Pengembangan AI-NERD juga telah memfasilitasi kolaborasi antara berbagai kelompok penelitian di Laboratorium Nasional Argonne. Kelompok teori di Pusat Bahan Skala Nanos (CNM) telah bermitra dengan kelompok komputasi di Divisi Sains X-ray Argonne untuk melakukan simulasi molekuler dinamika polimer. Simulasi ini tidak hanya melengkapi data eksperimental yang diperoleh melalui XPCS tetapi juga menyediakan data sintetis untuk pelatihan alur kerja kecerdasan buatan.
Sementara fokus saat ini adalah pada ilmu bahan, pendekatan yang digerakkan oleh kecerdasan buatan yang dikembangkan melalui AI-NERD memiliki potensi untuk mempengaruhi berbagai bidang ilmiah.
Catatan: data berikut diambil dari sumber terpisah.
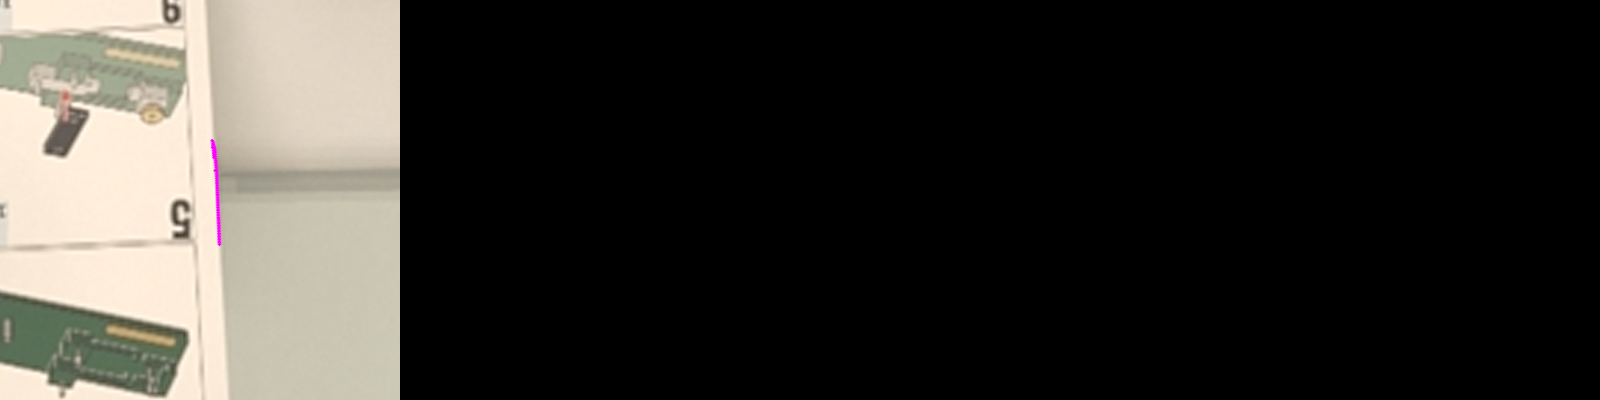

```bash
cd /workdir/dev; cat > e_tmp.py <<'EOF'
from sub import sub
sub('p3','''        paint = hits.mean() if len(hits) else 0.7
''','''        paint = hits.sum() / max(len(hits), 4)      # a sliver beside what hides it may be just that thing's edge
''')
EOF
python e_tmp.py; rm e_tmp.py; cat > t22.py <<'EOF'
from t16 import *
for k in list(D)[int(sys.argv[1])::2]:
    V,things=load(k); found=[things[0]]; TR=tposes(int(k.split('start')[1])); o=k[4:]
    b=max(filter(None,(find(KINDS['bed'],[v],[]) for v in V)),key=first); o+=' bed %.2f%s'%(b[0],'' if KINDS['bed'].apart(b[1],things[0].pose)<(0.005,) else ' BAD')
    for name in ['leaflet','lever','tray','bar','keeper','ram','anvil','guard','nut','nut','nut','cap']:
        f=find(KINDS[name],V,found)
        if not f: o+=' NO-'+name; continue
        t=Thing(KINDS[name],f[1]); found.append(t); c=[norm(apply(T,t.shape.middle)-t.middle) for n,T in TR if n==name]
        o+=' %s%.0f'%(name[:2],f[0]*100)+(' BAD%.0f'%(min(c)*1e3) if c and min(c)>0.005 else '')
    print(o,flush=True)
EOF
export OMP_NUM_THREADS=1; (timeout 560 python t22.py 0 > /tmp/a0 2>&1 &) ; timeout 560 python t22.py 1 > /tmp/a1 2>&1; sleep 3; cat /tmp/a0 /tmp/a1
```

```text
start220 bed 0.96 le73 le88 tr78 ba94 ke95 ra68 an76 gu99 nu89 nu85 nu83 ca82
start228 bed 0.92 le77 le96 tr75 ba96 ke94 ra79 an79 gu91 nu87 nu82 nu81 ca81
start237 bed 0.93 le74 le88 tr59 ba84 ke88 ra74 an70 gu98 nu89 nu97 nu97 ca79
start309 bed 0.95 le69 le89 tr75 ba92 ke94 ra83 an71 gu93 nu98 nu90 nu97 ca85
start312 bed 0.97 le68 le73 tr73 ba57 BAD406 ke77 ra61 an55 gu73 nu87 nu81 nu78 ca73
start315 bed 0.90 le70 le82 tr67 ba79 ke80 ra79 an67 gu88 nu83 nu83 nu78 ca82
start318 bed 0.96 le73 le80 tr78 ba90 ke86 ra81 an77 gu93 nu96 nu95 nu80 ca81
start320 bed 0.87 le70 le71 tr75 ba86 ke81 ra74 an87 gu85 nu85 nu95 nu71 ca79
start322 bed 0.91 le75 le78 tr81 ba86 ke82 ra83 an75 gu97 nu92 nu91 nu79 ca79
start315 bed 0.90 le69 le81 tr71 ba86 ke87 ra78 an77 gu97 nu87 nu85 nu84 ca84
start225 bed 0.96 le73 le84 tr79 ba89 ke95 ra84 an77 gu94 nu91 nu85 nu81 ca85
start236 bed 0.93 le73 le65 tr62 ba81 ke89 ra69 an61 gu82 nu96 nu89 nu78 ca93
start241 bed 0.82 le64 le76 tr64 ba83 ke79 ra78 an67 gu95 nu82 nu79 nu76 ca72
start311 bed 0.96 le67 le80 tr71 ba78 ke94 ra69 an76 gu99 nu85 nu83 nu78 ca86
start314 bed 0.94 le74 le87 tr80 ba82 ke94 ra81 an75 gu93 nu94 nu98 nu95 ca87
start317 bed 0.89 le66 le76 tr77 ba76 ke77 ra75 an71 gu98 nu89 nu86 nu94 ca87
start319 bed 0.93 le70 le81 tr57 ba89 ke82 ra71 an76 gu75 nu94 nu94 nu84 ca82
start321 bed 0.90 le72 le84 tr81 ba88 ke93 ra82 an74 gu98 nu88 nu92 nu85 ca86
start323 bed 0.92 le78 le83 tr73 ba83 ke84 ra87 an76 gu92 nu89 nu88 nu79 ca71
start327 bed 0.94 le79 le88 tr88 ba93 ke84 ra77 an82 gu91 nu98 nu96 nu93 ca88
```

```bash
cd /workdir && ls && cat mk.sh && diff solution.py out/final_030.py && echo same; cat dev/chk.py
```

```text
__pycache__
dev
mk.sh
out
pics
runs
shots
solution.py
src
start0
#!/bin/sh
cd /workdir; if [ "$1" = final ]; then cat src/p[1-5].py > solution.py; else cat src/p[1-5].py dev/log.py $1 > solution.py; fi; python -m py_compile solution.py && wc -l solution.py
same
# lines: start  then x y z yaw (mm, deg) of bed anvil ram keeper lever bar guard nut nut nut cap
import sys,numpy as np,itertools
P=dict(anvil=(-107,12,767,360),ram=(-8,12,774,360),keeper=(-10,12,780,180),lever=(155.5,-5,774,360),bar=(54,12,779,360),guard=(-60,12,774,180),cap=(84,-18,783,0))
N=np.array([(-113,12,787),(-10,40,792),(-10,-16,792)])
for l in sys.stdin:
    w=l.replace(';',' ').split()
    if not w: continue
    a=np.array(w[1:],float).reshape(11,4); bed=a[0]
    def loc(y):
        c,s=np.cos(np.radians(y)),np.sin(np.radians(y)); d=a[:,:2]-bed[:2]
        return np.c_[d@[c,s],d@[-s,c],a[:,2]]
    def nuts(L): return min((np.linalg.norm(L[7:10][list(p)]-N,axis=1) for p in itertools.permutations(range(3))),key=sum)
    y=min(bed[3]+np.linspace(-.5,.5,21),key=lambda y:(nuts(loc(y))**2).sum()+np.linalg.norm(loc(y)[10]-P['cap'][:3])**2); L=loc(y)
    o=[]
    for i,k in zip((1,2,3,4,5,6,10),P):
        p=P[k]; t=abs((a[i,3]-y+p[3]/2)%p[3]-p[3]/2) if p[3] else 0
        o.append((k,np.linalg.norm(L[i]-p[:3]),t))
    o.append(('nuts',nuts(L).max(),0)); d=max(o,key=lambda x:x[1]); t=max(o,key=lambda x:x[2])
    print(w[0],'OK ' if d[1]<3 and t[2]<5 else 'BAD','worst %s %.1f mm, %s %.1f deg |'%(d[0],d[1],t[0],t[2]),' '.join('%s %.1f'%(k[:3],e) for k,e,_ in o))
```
Setiap disiplin yang menangani sistem yang kompleks dan berkembang seiring waktu dapat mendapat manfaat dari teknik ini. Misalnya, dapat diterapkan untuk mempelajari proses biologis, sistem lingkungan, atau bahkan fenomena astrofisik. Kemampuan untuk mengekstrak pola yang bermakna dari sejumlah besar data adalah kebutuhan universal dalam sains modern, membuat pendekatan ini potensial untuk mengubah berbagai disiplin ilmu.
Ringkasan
Kombinasi inovatif dari spektroskopi korelasi foton X-ray, kecerdasan buatan, dan pembelajaran mesin mewakili lompatan besar dalam kemampuan kita untuk memahami dan memanipulasi bahan pada tingkat molekuler. Dengan menciptakan dan menganalisis “sidik jari” bahan, peneliti sekarang dapat mengungkap dinamika dan hubungan yang sebelumnya tersembunyi, potensial merevolusi bidang dari penyimpanan energi hingga biomedis. Ketika teknologi ini terus berkembang, terutama dalam kaitannya dengan fasilitas canggih seperti APS yang ditingkatkan, itu berjanji untuk mempercepat laju penemuan ilmiah dan membuka cakrawala baru dalam penelitian ilmu bahan.